They also sponsored the Ford Focus WRC during seasons 2000-2002 when Spanish rally driver Carlos Sainz drove for the team. The sponsorship said Telefónica Movistar on it and the stickers were on the front bumper, the rear 3-quarters and the rear spoiler. As Sainz moved to Citroën team, Telefónica followed and sponsored Citroën rally team in 2003.

Teléfonica also sponsors the Spanish football teams Real Zaragoza and Valencia CF.

Teléfonica was also a major sponsor of one of Suzuki's and Honda's racing teams in MotoGP in the early 2000s. They have, however, ceased sponsoring a motorcycle racing team in MotoGP.

From 2011, they are to sponsor the cycling team previously known as , under the name Team Movistar.

Monopoly

Europe

Telefónica has received several fines due to convictions over unfair competition, abuse of its position as dominant provider, and antitrust violations through the Commission of Telecommunications, European Commission, and Spanish tribunals. These fines include: 900,000 euro fine, Spanish tribunals,[18] 18 million euro fine, Spanish Telecommunication Market commission, 57 million in 2004 for unfair competition,[19] and 151.9 million euro by European Commission for abusing of its dominant position.[20][21] Now Telefónica has in court two more fines, with a value of 793 million euros.[22]

On 5 July 2007, the European Commission ordered Telefónica to pay a record antitrust fine of almost €152 million for activities in the Spanish broadband market which, according to European Union competition commissioner Neelie Kroes, "harmed Spanish consumers, Spanish businesses and the Spanish economy as a whole, and by extension Europe's economy".

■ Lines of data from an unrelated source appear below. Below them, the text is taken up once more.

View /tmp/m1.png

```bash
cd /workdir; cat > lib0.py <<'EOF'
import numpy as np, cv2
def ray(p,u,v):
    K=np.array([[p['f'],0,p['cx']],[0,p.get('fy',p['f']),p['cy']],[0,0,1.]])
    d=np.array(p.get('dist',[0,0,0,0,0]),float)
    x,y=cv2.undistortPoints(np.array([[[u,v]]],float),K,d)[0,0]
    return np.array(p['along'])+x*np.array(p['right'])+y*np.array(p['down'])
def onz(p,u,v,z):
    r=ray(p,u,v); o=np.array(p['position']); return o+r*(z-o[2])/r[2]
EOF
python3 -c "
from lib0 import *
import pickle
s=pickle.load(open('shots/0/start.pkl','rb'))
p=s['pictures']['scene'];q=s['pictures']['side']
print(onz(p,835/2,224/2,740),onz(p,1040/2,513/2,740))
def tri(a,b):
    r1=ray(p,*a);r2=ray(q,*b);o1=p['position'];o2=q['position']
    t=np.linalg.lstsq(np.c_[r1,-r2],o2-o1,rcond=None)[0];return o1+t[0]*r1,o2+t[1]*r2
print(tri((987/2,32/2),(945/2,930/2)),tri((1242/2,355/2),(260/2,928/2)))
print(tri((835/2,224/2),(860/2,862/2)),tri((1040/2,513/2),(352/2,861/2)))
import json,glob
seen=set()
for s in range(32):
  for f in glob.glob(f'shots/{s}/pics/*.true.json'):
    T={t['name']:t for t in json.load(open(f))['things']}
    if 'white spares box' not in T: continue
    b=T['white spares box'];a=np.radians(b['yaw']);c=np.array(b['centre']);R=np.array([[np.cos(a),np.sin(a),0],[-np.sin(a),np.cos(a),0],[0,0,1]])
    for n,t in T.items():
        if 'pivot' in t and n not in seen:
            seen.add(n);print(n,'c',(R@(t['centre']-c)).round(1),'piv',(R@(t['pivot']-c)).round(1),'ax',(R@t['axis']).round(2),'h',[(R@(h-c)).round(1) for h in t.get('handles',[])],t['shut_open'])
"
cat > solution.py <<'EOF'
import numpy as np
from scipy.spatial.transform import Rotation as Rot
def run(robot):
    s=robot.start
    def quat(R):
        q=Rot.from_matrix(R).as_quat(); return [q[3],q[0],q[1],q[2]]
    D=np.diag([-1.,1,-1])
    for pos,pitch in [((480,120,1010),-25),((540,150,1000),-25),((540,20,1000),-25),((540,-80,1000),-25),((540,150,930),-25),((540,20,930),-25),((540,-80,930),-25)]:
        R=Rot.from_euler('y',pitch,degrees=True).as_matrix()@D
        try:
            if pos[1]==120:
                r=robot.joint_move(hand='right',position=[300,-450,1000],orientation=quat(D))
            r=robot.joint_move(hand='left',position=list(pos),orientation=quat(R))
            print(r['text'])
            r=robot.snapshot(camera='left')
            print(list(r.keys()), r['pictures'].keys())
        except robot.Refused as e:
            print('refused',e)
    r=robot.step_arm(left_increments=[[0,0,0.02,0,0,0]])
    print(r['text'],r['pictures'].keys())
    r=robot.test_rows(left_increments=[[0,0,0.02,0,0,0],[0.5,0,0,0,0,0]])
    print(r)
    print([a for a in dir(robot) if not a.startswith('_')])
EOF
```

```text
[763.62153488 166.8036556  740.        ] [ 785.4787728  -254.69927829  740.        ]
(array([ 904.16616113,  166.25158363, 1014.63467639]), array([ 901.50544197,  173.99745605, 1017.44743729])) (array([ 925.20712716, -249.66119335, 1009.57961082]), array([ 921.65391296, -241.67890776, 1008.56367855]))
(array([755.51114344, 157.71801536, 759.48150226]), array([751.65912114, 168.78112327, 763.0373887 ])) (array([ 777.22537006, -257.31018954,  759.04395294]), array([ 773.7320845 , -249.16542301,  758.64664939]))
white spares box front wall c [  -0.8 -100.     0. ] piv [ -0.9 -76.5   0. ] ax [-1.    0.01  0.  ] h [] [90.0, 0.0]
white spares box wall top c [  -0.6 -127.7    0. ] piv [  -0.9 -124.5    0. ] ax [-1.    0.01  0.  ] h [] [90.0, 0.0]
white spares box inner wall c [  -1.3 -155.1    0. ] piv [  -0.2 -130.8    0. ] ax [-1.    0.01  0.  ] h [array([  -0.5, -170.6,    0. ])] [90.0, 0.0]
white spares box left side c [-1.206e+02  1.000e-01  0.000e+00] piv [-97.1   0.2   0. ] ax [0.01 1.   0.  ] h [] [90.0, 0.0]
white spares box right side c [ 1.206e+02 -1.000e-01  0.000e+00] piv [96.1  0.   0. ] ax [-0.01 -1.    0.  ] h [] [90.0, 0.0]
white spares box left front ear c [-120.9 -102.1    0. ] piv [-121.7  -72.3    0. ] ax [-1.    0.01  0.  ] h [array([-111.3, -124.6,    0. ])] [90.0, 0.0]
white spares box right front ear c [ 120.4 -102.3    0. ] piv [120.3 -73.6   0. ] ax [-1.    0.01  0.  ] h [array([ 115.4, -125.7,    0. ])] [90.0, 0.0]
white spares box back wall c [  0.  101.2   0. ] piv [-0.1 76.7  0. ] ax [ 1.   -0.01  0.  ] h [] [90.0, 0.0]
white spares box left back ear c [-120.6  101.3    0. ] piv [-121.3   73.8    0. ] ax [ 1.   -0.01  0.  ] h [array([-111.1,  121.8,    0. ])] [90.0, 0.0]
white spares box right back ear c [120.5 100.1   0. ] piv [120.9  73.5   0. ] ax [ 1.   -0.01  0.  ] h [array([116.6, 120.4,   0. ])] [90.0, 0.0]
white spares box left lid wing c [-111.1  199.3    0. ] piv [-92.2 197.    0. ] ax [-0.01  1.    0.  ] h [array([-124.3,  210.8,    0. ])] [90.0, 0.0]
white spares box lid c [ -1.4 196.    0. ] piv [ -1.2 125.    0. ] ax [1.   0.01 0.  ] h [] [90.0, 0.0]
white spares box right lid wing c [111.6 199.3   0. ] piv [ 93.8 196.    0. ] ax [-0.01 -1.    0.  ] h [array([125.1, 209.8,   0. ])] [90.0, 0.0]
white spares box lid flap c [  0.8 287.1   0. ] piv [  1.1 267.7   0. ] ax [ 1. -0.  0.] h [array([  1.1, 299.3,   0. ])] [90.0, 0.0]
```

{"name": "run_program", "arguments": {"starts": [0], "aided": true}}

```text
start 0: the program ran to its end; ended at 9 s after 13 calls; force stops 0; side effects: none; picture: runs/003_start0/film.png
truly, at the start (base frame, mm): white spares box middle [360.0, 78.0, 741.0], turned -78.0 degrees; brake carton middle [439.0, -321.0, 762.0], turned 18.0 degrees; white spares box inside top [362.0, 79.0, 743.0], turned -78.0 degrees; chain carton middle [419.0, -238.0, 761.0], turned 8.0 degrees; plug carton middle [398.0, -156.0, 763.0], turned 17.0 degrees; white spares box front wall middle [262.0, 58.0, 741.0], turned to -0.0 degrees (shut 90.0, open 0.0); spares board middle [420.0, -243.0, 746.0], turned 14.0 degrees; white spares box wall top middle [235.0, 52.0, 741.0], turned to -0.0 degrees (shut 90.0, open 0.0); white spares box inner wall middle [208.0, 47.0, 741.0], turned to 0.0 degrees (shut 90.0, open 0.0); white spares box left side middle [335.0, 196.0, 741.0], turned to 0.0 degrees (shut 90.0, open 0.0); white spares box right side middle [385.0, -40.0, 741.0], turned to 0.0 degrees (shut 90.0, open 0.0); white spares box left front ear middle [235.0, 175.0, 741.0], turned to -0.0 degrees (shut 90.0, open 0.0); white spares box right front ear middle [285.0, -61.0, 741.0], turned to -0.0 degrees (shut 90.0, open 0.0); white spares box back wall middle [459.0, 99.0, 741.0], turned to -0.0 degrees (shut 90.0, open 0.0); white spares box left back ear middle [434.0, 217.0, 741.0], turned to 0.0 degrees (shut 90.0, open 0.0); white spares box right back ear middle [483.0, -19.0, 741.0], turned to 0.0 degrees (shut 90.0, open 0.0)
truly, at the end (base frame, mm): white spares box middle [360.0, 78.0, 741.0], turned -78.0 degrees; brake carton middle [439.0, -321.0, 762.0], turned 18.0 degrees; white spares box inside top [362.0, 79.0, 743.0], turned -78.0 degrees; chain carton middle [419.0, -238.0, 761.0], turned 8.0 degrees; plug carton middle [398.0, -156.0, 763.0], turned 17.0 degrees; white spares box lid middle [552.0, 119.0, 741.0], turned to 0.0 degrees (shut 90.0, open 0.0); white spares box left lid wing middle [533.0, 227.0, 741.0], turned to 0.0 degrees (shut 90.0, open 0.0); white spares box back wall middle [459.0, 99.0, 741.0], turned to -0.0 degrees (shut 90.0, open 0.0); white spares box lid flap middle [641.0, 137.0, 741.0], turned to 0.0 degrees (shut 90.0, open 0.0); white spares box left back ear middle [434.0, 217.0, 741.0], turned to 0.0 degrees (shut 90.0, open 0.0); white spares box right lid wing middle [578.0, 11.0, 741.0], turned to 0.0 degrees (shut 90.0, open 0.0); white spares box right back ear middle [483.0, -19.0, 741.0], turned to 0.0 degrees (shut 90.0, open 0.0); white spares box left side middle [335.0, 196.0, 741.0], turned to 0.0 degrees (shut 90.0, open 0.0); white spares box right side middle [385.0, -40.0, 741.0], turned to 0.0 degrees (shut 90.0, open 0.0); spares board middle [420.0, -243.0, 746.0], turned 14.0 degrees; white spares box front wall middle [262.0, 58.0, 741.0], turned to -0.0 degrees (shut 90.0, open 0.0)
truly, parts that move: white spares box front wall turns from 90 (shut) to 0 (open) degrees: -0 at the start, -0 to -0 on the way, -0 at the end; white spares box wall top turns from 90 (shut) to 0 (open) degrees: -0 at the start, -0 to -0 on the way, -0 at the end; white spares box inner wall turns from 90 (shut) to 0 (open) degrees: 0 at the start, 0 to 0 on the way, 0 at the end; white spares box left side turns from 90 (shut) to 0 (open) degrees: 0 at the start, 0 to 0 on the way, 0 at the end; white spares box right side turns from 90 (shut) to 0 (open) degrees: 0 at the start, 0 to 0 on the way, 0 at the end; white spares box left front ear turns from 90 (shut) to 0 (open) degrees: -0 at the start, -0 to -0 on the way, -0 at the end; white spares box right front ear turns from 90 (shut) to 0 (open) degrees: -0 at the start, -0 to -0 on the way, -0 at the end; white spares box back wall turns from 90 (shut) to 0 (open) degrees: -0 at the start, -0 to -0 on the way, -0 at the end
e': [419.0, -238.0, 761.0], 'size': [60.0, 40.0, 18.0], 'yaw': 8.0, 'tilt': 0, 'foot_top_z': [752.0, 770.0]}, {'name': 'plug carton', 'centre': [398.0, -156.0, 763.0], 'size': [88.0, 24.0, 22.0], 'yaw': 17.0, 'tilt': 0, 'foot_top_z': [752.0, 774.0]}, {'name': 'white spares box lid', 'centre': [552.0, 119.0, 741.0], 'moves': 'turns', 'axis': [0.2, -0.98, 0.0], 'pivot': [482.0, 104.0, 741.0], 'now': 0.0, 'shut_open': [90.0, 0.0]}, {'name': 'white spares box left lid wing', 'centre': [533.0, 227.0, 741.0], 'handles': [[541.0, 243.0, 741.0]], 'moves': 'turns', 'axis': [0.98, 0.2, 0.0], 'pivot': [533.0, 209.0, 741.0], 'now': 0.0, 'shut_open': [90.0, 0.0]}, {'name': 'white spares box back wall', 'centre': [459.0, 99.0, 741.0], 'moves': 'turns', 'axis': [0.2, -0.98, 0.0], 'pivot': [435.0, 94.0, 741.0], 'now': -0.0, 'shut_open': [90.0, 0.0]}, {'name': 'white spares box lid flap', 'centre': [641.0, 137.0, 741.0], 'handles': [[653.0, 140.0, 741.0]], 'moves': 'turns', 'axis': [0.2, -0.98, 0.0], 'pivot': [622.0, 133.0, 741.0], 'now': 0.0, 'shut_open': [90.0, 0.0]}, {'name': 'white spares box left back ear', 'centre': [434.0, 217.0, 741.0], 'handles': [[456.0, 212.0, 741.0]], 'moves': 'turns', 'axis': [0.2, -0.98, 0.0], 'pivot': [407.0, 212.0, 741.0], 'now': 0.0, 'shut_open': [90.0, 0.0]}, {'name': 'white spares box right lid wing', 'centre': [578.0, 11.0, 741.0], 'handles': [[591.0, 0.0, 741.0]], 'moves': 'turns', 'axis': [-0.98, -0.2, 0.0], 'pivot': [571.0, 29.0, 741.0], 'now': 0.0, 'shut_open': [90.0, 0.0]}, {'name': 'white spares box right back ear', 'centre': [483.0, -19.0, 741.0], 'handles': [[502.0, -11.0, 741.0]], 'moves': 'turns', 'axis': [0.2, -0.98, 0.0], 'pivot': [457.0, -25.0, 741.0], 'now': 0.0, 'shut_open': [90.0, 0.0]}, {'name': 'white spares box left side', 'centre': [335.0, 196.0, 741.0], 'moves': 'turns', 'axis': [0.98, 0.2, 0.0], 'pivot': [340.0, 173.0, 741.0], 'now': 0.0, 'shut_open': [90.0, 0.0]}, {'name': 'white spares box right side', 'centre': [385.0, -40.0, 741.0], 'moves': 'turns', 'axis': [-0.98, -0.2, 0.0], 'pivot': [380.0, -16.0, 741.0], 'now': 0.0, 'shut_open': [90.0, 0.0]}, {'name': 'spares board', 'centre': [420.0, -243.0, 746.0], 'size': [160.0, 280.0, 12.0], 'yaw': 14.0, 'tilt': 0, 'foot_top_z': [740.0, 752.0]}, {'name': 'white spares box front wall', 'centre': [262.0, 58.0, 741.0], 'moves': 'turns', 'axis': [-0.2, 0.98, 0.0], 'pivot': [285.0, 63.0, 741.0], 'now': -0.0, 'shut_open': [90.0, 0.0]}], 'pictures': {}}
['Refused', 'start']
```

Several consumer groups in Spain have reported unnecessary delays in cancelling Telefónica's ADSL service. These consumer groups also claim that services continue to be billed after being cancelled and that service cancellation requests are ignored.[23] This has led Spanish people to organize themselves in consumer groups such as the "Asociación de Internautas" and user communities like "Bandaancha" in order to defend themselves from Telefónica's abuses, and to give support and help to each other in their various complaints about Telefónica's unfair practices.

The practices are claimed to include the complex process involved in cancelling lines.[24] These line cancellation procedures are justified by Telefónica as a way of "defending customers against hoaxes". Furthermore, in areas where ADSL lines are scarce, there are also reports of customers who claim to have had their service cancelled or inexplicably transferred to another customer although they have paid their bills.[25] This practice is considered by some to be used by Telefónica in certain areas of Spain where there are few broadband connections.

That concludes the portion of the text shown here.